I built an MCP server that gives AI agents structural context before they act — 65x more efficient t

posted 2 min read

The problem RAG doesn't solve

RAG is good for question answering. It's bad for tasks that require knowing dependencies before you act.

When an AI coding agent asks "what breaks if I change RunnableSequence?" — RAG retrieves text chunks that mention RunnableSequence. Approximate. Probabilistic. It might miss the 23 modules that directly import it.

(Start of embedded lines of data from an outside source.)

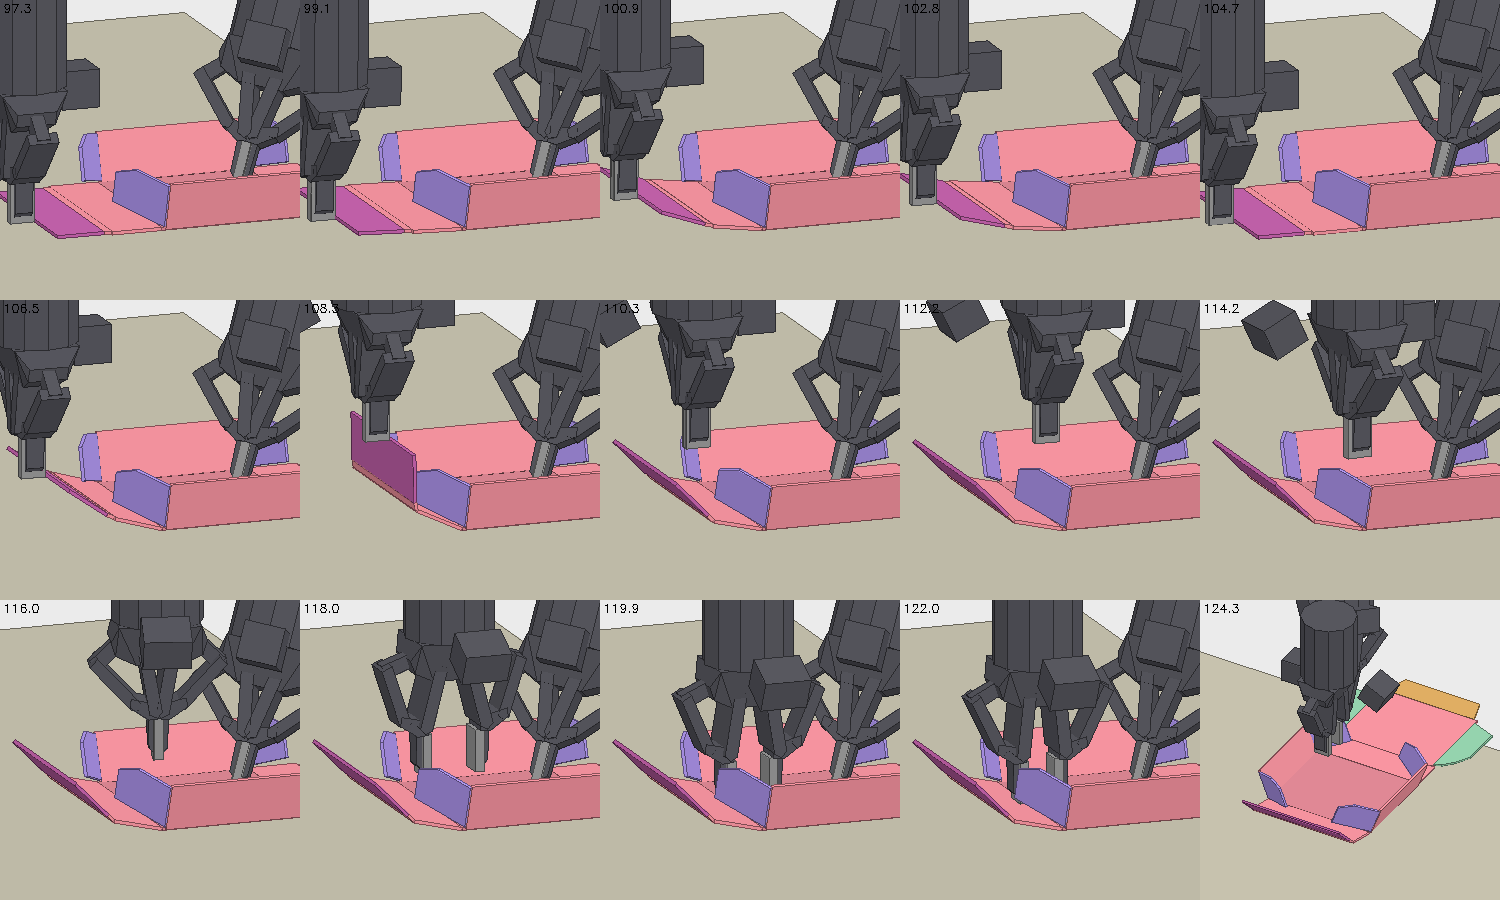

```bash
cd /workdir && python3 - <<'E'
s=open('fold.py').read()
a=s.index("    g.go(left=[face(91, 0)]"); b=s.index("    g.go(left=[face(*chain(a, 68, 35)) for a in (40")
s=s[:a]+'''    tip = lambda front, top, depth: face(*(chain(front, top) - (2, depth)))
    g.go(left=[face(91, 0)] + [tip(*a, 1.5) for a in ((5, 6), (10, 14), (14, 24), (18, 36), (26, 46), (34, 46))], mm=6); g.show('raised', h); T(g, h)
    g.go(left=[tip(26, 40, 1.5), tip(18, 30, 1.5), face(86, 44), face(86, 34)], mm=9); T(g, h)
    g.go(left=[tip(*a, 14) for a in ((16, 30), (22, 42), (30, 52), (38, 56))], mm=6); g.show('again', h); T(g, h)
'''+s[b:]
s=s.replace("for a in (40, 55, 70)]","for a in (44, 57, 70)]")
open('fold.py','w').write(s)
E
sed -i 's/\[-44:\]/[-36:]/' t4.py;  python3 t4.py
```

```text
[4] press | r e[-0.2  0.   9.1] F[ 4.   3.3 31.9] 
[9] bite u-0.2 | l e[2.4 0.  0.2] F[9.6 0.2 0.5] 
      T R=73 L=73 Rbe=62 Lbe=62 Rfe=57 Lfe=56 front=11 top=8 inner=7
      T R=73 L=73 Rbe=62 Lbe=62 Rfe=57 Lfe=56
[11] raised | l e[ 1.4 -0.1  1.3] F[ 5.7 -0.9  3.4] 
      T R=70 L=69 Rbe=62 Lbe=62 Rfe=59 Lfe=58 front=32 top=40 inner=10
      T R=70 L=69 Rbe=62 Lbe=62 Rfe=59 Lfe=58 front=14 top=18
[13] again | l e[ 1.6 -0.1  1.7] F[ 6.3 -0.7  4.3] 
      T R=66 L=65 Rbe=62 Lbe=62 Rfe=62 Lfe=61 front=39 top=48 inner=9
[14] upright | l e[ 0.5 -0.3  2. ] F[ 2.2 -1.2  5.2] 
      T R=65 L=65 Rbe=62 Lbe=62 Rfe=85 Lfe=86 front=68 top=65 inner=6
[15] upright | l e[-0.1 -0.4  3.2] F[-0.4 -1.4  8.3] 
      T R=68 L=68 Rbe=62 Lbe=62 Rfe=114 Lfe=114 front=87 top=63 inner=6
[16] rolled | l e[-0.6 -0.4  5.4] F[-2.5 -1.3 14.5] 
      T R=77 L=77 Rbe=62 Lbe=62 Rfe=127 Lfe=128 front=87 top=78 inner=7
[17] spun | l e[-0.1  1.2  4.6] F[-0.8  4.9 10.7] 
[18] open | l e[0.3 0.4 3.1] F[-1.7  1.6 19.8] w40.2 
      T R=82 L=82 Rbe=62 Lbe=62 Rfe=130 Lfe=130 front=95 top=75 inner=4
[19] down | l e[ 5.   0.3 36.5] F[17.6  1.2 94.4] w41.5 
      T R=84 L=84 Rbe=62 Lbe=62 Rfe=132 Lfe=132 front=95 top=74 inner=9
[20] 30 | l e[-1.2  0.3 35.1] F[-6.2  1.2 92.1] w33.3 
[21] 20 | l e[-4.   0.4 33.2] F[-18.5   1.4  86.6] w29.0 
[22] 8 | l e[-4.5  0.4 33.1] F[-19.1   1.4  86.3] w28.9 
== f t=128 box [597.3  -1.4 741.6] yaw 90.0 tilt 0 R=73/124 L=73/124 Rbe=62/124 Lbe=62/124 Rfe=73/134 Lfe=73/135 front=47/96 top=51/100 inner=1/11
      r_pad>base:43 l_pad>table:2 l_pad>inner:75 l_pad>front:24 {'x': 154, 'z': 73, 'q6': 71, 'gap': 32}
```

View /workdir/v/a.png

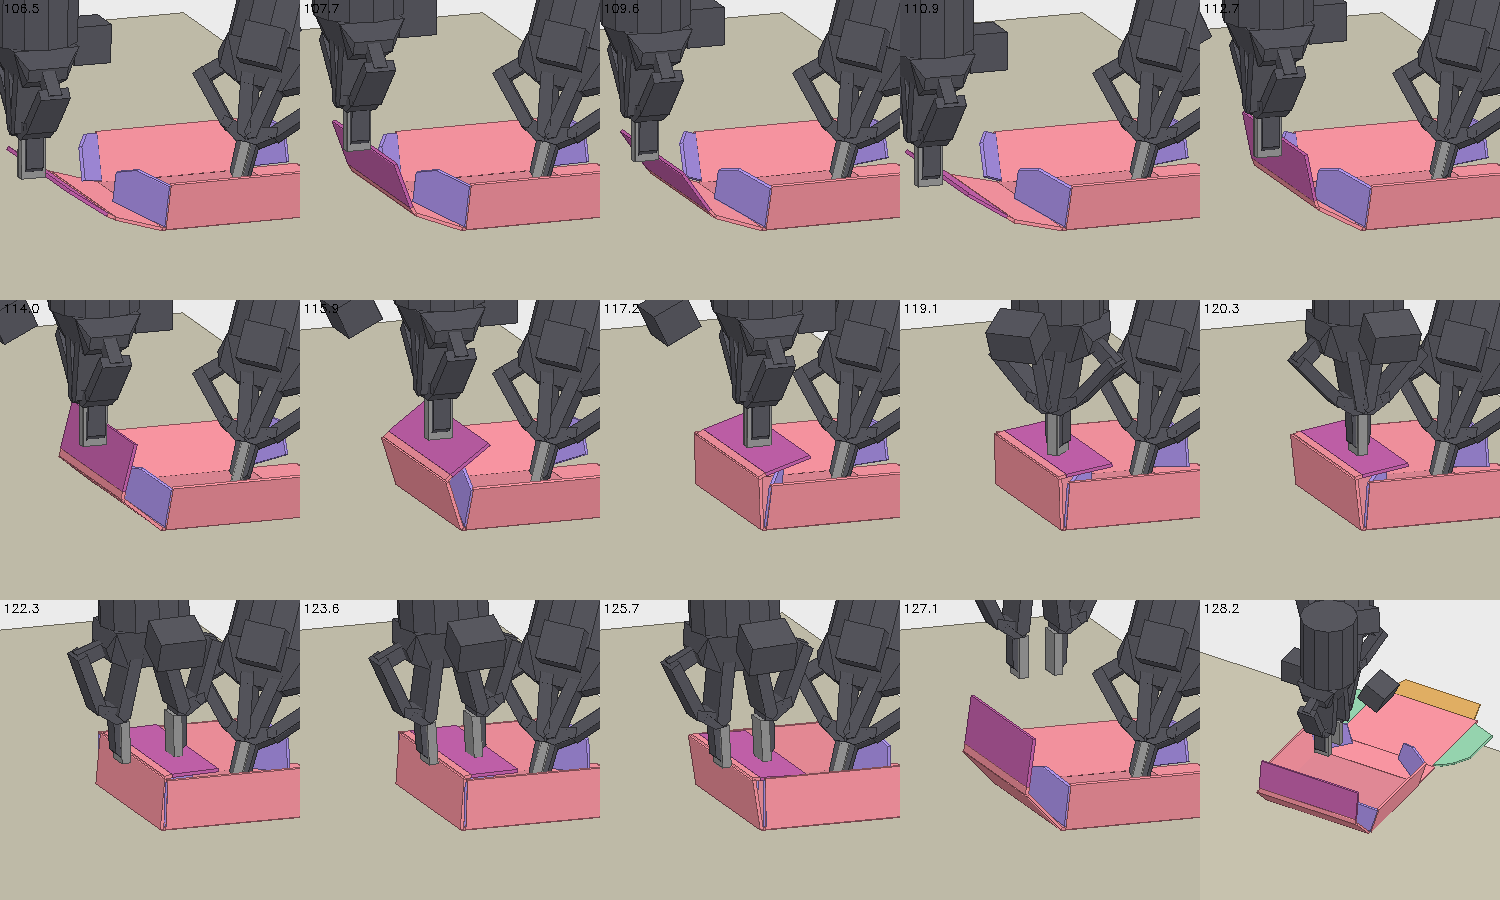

Same problem in life sciences. A PM asks an agent to draft a payer brief for GLP-1 coverage. The agent doesn't know that Insulin Resistance flows upstream to Metabolic Syndrome — which gates Prior Authorization — which determines formulary position. It retrieves similar text and approximates.

The wrong answer in both cases sounds right. That's the risk.

What I built

ckg-mcp — an open-source Model Context Protocol server that delivers compact knowledge graphs (CKGs) to any MCP-compatible agent orchestrator as pre-action structural context.

pip install ckg-mcp

MCP config:

{"mcpServers": {"ckg": {"command": "ckg-mcp"}}}

The orchestrator calls tools before dispatching any worker agent:

trace_upstream("RunnableSequence")    # exact blast radius
trace_downstream("BaseRunnable")      # everything that depends on this
find_path("Insulin Resistance", "Prior Authorization")  # causal chain
get_domain_summary()                  # full domain stats

Two demos

Codebase: Mapped LangChain Core — 180 modules, 650 dependency edges. Before a coding agent edits any module, it calls trace_upstream(module). Gets back the exact dependency subgraph. Then trace_downstream(module) for blast radius. Every hop is a real edge. No guessing.

Clinical: The GLP-1 Clinical Pathway is a 146-node graph with 200+ typed dependency edges: mechanism, market, regulatory, clinical. An agent drafting a payer brief queries the graph first and gets the causal chain from mechanism of action through prior authorization to formulary position. Then it writes.

Both use the same MCP interface. Swap the CSV file, everything else stays the same.

Why it's more efficient

System BERT F1 Cost/Correct Answer Tokens/Query
CKG 0.857 $0.000506 274
RAG 0.817 $0.013046 ~3,100
GraphRAG 0.825 $0.020098 ~10,000

65x more token-efficient than RAG. 40x cheaper per correct answer than Microsoft GraphRAG. Higher BERT F1 than both.

The token difference is structural: CKG retrieves exactly what was asked for. RAG passes large text chunks that need synthesis. The model cost difference follows directly.

Tested across 8,121 queries, 47 domains, BERTScore (roberta-large).

Domain-agnostic

The same MCP tools work for:

  • Software codebases — blast radius before any edit
  • Clinical pathways — causal chain before any payer document
  • Regulatory frameworks — dependency chain before any compliance draft
  • Financial instruments — prerequisite structure before any analysis
  • Educational curricula — learning graph before any content generation

52 domains live. Switch by swapping the CSV file.